Esta es la parte que no me gusta del plan. Con el portal destrozado de este lado, Zander debe viajar al menos tres días para encontrar el siguiente, lo que significa que estaré sola por lo menos ese tiempo. Eso si logra escabullirse de inmediato, que tampoco parece demasiado probable.
—¿Gen? ¿Puedes hacerlo?
Asiento, porque es lo que él espera. Me deja en el suelo y yo empiezo a caminar los escasos metros que me separan del perímetro del portal.
El vórtex emite una luz pulsante que pasa del rojo al morado, empezando a activarse. Funciona para mí solo porque la tengo a ella, a mi hija, en mi interior.
—¡Gen! No lo hagas, por favor…
Estoy a punto de suplicarle que me entienda cuando Zander me empuja. Caigo de rodillas en el suelo, a tiempo para ver la flecha clavada en el tronco, que no me ha dado por muy poco. No, no a mí. Le apuntaban a ella.

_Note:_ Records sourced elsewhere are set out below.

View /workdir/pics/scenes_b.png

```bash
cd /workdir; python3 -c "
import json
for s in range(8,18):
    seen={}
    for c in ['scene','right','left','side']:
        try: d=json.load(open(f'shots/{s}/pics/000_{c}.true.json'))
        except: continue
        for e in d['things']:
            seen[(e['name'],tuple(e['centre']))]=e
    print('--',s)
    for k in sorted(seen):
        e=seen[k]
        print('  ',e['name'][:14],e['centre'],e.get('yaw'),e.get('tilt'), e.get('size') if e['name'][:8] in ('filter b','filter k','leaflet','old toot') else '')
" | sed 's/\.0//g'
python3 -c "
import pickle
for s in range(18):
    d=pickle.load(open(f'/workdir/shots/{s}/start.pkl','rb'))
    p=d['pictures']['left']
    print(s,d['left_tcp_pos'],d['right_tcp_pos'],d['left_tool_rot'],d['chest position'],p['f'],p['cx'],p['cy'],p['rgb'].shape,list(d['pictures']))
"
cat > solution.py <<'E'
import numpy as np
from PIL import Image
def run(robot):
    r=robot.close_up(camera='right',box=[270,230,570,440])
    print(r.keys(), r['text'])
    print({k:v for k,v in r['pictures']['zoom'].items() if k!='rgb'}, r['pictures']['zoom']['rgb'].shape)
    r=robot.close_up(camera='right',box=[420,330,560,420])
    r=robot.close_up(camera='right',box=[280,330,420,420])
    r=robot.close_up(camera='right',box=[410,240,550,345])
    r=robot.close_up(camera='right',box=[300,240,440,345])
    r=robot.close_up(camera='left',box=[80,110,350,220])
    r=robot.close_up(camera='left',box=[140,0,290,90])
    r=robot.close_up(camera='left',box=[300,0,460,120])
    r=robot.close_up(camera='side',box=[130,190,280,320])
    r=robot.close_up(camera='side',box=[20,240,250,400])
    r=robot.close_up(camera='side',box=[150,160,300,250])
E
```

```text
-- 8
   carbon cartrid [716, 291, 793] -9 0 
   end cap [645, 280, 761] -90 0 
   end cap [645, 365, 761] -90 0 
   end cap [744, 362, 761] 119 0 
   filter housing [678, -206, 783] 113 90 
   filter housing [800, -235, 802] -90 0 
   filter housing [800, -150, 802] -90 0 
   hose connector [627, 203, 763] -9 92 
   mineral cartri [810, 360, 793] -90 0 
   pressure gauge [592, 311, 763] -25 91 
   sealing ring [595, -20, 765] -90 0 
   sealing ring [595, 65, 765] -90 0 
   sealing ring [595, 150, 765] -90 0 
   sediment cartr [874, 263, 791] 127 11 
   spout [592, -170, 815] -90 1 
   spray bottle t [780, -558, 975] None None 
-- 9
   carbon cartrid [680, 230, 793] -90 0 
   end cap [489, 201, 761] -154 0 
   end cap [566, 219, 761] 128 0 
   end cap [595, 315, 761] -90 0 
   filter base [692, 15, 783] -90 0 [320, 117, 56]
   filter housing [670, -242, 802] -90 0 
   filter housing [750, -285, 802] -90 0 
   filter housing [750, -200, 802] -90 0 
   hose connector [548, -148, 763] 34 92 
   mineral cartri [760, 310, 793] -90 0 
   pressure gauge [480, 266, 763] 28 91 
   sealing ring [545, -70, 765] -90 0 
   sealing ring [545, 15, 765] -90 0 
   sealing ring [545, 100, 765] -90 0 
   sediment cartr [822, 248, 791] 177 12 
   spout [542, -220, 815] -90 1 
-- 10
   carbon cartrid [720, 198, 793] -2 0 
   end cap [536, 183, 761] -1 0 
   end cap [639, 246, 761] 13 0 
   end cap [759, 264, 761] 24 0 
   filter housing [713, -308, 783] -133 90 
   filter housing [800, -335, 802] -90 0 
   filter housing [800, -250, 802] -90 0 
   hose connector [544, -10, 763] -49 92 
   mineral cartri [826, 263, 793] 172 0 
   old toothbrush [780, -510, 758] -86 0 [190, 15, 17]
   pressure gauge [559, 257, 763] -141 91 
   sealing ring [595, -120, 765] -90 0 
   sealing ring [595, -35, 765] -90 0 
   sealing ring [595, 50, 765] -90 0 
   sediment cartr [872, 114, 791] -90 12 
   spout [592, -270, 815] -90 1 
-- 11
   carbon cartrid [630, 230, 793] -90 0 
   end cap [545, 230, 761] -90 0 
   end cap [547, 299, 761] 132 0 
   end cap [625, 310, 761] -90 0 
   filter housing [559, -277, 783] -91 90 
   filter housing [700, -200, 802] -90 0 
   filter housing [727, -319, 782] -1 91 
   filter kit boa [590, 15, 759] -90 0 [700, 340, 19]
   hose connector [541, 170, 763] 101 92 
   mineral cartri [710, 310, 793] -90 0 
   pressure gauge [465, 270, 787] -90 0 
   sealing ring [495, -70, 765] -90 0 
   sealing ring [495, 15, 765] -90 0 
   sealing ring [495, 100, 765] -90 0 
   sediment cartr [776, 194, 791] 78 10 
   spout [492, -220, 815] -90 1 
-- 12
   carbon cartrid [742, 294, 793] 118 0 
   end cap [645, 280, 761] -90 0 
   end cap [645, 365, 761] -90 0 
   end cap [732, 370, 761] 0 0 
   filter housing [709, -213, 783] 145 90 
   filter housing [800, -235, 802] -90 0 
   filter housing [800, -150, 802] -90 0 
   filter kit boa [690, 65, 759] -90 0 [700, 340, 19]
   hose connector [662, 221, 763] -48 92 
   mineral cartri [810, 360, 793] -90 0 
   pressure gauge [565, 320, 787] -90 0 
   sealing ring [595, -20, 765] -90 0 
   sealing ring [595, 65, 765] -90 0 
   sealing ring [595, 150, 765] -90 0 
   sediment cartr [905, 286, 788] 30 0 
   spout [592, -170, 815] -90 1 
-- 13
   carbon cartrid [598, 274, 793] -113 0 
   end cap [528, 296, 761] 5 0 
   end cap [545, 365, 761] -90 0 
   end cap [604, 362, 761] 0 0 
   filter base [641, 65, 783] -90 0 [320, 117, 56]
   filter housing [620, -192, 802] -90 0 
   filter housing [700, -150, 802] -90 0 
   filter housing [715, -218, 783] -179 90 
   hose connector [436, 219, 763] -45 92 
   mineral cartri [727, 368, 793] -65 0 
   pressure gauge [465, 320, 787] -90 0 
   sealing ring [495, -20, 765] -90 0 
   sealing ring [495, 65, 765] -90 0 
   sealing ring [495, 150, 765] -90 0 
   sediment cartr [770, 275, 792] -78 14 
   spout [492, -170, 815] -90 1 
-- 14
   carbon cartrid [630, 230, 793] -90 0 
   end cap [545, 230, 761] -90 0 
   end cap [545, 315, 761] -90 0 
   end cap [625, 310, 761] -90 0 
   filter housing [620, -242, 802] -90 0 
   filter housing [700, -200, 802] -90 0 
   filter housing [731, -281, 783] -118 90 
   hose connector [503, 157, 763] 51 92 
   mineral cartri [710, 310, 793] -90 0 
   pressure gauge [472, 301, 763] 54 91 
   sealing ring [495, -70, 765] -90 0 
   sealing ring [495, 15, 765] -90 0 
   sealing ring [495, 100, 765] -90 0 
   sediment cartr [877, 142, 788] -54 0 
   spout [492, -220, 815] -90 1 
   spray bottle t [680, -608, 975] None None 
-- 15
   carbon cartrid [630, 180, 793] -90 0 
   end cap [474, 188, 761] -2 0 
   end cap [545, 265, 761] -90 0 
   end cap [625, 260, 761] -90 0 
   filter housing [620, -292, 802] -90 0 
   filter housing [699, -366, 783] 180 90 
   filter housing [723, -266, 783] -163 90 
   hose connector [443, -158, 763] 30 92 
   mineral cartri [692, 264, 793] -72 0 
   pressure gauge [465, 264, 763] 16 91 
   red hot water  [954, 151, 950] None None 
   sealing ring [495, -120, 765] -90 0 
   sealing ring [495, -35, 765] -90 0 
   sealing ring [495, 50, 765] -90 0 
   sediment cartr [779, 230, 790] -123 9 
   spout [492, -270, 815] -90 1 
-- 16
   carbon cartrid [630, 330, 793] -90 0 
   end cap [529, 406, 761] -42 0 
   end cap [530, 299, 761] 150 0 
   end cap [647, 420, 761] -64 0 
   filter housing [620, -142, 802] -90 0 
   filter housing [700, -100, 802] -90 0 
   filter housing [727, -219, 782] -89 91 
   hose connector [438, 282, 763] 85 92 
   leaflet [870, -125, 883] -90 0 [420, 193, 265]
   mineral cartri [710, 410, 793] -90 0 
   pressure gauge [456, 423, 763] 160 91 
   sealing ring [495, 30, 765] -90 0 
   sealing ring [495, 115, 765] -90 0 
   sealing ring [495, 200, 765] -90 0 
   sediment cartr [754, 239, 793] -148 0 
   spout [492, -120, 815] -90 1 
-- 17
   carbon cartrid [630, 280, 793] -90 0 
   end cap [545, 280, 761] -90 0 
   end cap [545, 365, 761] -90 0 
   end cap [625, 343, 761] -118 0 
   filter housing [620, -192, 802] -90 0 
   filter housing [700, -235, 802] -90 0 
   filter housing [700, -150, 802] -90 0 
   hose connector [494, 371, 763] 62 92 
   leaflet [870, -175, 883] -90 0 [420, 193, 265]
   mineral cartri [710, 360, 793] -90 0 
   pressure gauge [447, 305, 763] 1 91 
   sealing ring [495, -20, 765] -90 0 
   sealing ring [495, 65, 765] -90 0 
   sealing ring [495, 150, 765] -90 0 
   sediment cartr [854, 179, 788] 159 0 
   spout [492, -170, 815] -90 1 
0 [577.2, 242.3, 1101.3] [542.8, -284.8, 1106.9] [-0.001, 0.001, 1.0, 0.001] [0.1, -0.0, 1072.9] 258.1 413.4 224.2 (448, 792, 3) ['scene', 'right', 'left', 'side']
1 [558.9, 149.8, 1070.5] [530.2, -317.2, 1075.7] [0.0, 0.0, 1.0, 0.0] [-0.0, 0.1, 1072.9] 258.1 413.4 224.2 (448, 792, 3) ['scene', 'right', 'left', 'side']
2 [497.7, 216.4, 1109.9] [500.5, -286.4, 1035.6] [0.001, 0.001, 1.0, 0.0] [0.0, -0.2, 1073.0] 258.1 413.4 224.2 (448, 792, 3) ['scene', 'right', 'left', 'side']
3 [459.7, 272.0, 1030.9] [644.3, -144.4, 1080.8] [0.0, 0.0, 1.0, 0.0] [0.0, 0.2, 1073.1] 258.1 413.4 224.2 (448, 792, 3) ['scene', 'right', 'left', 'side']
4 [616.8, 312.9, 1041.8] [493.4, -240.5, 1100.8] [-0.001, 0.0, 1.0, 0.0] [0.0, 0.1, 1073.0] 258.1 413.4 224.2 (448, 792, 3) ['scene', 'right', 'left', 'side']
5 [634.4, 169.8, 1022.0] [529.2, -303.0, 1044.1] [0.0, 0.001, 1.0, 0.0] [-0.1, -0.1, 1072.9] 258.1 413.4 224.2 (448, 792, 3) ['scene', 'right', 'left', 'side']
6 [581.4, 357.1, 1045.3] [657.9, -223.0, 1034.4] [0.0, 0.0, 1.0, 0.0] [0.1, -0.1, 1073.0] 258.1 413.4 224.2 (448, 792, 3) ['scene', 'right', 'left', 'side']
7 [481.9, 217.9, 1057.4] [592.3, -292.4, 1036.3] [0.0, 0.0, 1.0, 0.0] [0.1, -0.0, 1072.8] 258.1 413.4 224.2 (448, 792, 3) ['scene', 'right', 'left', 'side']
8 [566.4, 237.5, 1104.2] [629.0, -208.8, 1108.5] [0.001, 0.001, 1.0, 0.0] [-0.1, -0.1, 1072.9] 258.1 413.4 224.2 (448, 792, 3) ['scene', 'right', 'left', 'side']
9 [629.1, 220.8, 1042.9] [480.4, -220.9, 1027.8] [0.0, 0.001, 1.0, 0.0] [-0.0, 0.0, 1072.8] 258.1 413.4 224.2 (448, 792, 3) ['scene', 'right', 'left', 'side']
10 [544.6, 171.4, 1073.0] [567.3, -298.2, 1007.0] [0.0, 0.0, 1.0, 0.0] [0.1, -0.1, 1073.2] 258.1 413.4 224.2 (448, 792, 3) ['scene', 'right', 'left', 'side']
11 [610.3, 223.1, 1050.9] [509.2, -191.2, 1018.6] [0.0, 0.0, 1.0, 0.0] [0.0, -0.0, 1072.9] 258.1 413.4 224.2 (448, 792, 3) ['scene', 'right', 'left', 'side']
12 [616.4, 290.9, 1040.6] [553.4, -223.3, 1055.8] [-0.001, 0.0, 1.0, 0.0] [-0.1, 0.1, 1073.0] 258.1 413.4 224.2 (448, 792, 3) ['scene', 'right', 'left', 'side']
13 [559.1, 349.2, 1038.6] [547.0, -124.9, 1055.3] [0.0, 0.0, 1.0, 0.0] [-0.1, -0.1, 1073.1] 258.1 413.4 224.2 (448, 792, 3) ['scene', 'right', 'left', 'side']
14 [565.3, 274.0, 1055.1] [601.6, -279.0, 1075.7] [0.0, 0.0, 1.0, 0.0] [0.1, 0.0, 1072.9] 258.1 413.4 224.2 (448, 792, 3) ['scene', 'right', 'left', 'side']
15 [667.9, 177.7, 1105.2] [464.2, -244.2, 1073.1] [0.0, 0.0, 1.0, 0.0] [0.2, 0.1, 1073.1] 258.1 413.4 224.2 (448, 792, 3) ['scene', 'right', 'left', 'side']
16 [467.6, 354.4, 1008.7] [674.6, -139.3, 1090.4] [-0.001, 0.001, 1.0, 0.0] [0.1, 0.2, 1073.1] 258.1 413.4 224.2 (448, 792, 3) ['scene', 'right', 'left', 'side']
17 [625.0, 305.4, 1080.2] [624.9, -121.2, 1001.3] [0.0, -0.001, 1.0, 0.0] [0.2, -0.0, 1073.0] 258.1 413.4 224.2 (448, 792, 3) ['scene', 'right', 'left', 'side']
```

—¡No! ¡No le hagan daño! —. Percibo, más que veo, que Orión ha detenido su avance para frenar los ataques.
—Ahora —. Apenas si consigo escuchar a Zander.
Un gemido brota de mi garganta cuando un nuevo ramalazo de dolor recorre mi cuerpo, pero me levanto de todas formas. Siento una energía ajena recorriendo mi cuerpo y paso la mano, agradecida, sobre mi vientre.
“Nada de hospitales. Busca a Jezabel”.
Zander empieza a decirme algo más, pero mi pie hace contacto con el portal y un estallido de poder me recorre el cuerpo. La luz cambia de color, volviéndose de un blanco tan brillante que hace que las lágrimas broten de mis ojos. O quizá, simplemente, me estoy permitiendo llorar por fin. Porque conseguimos escapar.
No de Orión. Sino de él. Ni siquiera me permito pensar en su nombre.
No podrá hacerle daño. Ni ahora ni nunca.
El vórtex me atrapa en su luz. Veo a Zander escabullirse entre los árboles, una sombra que se desvanece en la nada mientras mi cabello se levanta en el aire, como si hubiera metido la mano en un enchufe.
Mantengo los ojos abiertos. Intento memorizarlo todo.
Me doblo como si fuera una hoja de papel. Cuando abro los ojos estoy tendida sobre el cemento, con una docena de personas a mi alrededor y el sonido del tráfico retumbando en mis oídos.